Every once in a while, it's good to take note of what you're doing and ask whether you're making the most of your time and talent. The world is a struggling place, and needs each one of us to be exactly who we are, in the best manner we can manage. Perhaps that sentence makes football bloggers sound superfluous, but I don't think it has to be that way. Guys like the ones at Fieldgulls obviously have a life beyond football. They're contributing. Football is a passion for them that moves them to write, elevates others' thinking, lets us support our team and our cause in a smart and well-informed way.

But when I started asking myself questions about maximizing my time and resources, my answers didn't fall in the same place. I'm a teacher. If there's one area of education that we could address before reflexively looking to blame government and money allocation, it would be teacher work ethic. The profession is filled with teachers who are checked out, phoning it in, going through the motions. They are shortchanging students of their highest potential and making harder the jobs of every teacher who comes after them. These kids are our country's future.

Allow me a moment on the soapbox: if you are a teacher who's merely a placeholder and has no real interest in the dozens of children under your charge, then you need to get out. Now. It doesn't matter how hard it would be for you to find another job - the needs of the many outweigh the needs of the few. Step aside and allow your job to be filled by someone who loves children, believes in their subject, and has the patience and generosity to walk with them and turn them into the best they can be.

That's my calling. And when it comes right down to it, I have neither the time nor the football knowledge to justify continuing this blog.

I honestly don't know much about football. I really don't. That's not a diss on myself, and it's not fishing for reassurance. It's just a fact. I'm fine with not knowing much. What I do know comes from reading others. And one thing I don't want to be is a guy who's writing about his level, even if he can disguise it with his writing. Occasionally I'll have a perspective that nobody has yet touched, and can be written without a great deal of X's and O's. Those are my articles. But with the proliferation of new blogs and the riches of knowledge from others within the Seahawks blogosphere, those moments seem to become rarer and rarer. And I'm okay with that. As long as the thoughts are out there, does it matter who writes them?

To be a quality blogger - and that's what I'd want to be if I were to keep doing this - you have to be a certain sort of person. You have to be a quick researcher. You must be able to dash off a well-supported, knowledgeable essay without taking days to write it. I'm not that sort. I start a piece with good intentions, take hours to write it, go back over it the next day, rewrite it at least twice, find new information that supports or contradicts my piece, rewrite it again, pull my hair out, and by the time I've gotten close to publishing, the entire week has gone by, everyone else has already talked about it, and posting it would seem lame and out-of-touch. Such is the fast-paced world of internet opinion. Perfectionists have no place in the world of blogging.

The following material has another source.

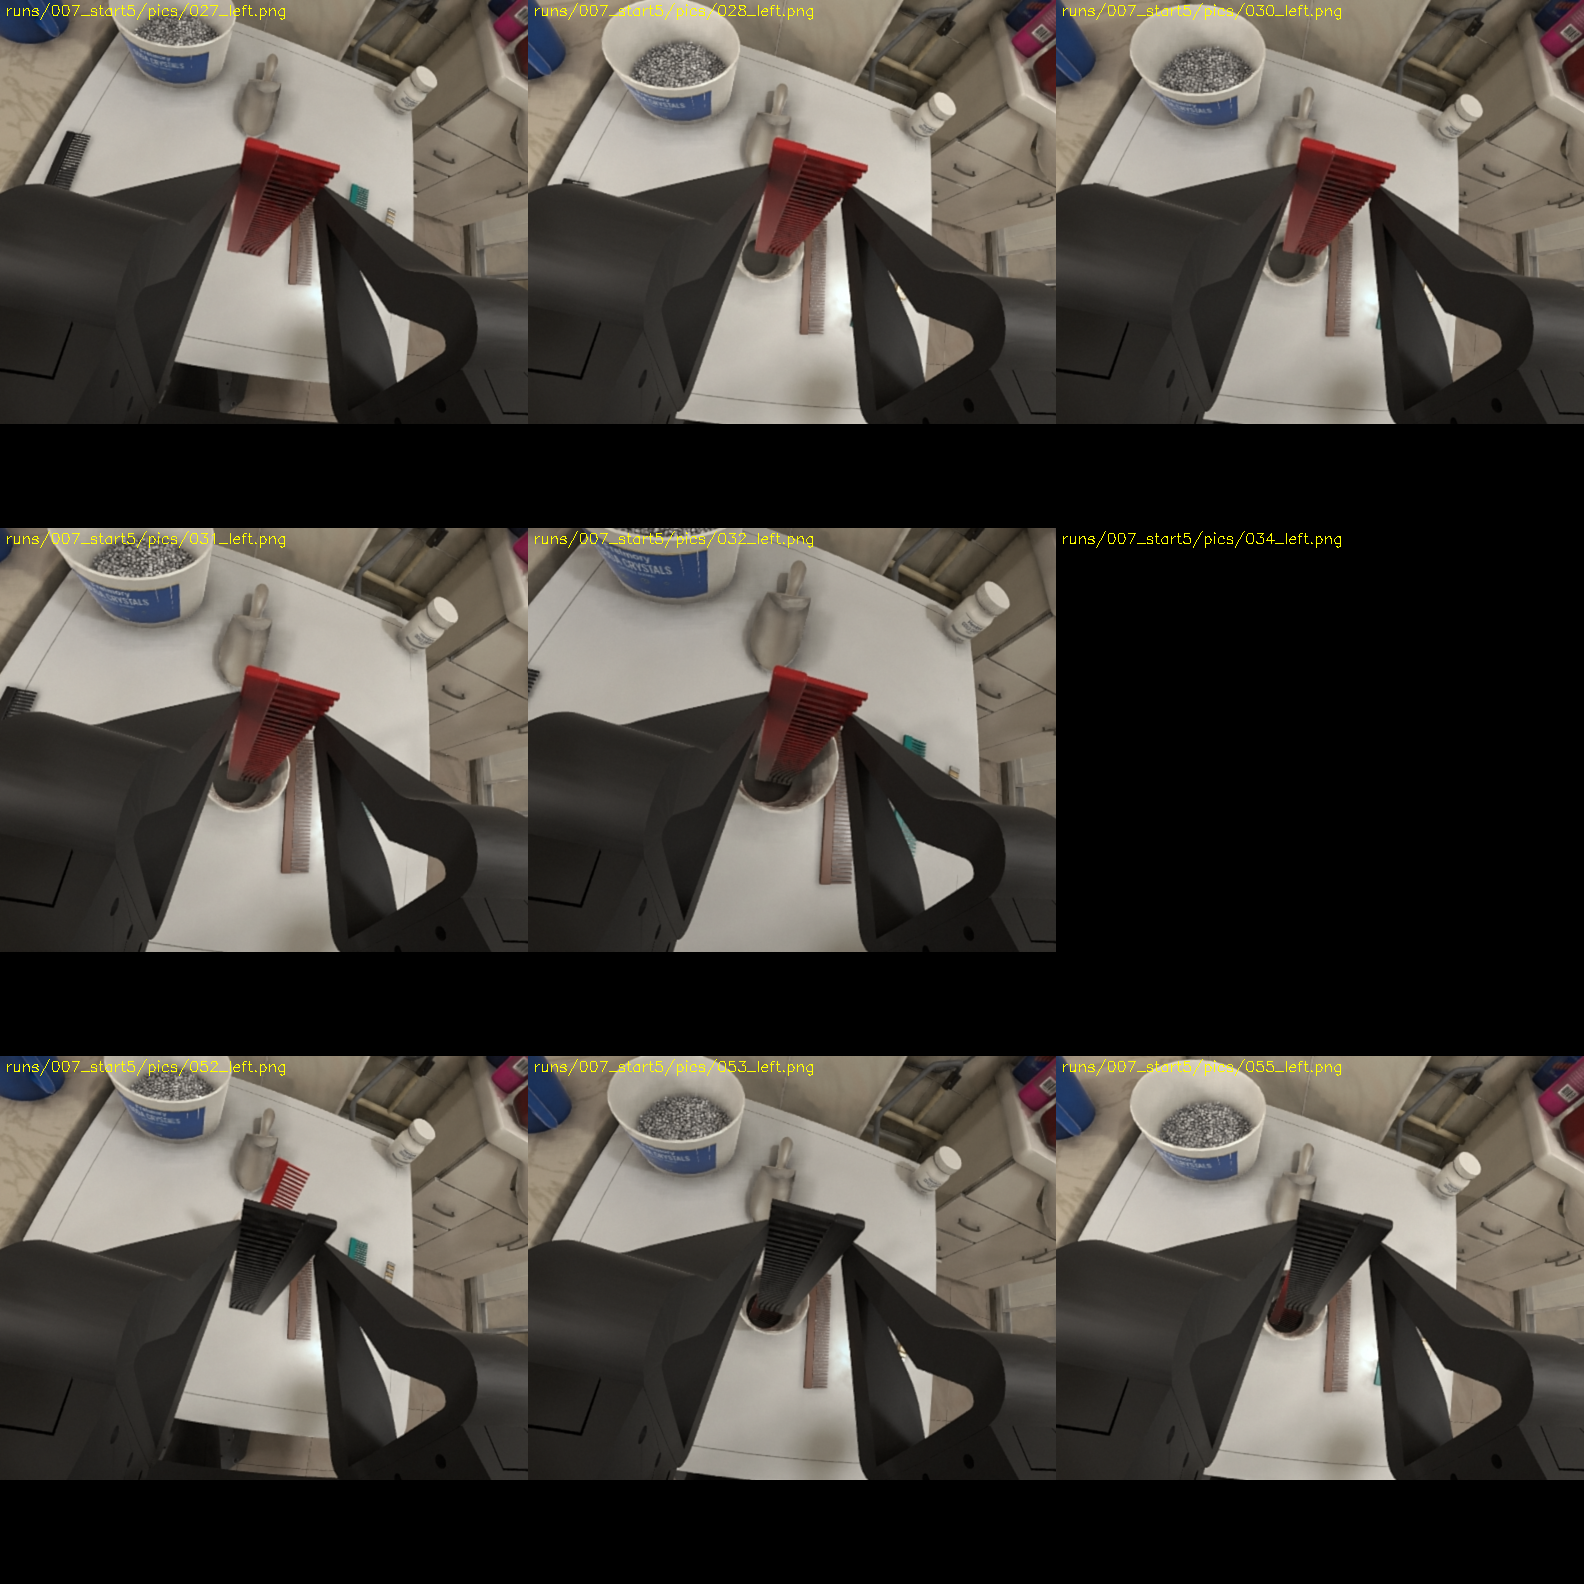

You also have to have a certain objectivity, the ability to criticize football players who are working harder than any of us to achieve a dream that none of us could ever hope to achieve, along with that subtle dash of feigned world-weary snark that fleshes out your writing personality. I realized at some point this season that I don't want to be that guy. I'm too sentimental. Too longing. I wouldn't have the strength to be on the other end of the withering demands of football critics. I don't want to relish that tiny grin of sarcastic delight in blithely dismissing those fringe players laboring through the preseason for a spot only one of them, at most, can grab. And if I wouldn't want to be on the other end, I can't in good conscience stay on this one. That's for the people who can console themselves that those roster cuts will find other jobs and be perfectly fine. Hard for me to remember that, for some reason.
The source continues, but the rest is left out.